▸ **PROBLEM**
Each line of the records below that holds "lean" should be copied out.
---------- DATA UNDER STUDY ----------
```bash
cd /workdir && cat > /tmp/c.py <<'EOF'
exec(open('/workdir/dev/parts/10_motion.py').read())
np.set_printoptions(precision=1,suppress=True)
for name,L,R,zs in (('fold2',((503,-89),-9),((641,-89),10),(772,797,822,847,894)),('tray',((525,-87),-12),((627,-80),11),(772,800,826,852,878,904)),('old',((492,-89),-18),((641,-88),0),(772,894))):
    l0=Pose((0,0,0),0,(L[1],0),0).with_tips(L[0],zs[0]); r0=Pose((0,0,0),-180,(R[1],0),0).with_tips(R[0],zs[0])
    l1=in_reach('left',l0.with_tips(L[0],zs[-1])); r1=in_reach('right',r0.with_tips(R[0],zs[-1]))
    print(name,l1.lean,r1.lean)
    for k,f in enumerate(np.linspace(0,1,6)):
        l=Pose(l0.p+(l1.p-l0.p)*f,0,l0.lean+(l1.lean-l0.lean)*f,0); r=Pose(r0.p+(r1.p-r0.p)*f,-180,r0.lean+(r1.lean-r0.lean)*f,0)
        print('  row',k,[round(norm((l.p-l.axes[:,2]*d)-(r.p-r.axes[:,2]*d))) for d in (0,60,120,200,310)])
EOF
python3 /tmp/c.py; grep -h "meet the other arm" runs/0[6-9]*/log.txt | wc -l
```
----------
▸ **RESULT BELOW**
    print(name,l1.lean,r1.lean)
        l=Pose(l0.p+(l1.p-l0.p)*f,0,l0.lean+(l1.lean-l0.lean)*f,0); r=Pose(r0.p+(r1.p-r0.p)*f,-180,r0.lean+(r1.lean-r0.lean)*f,0)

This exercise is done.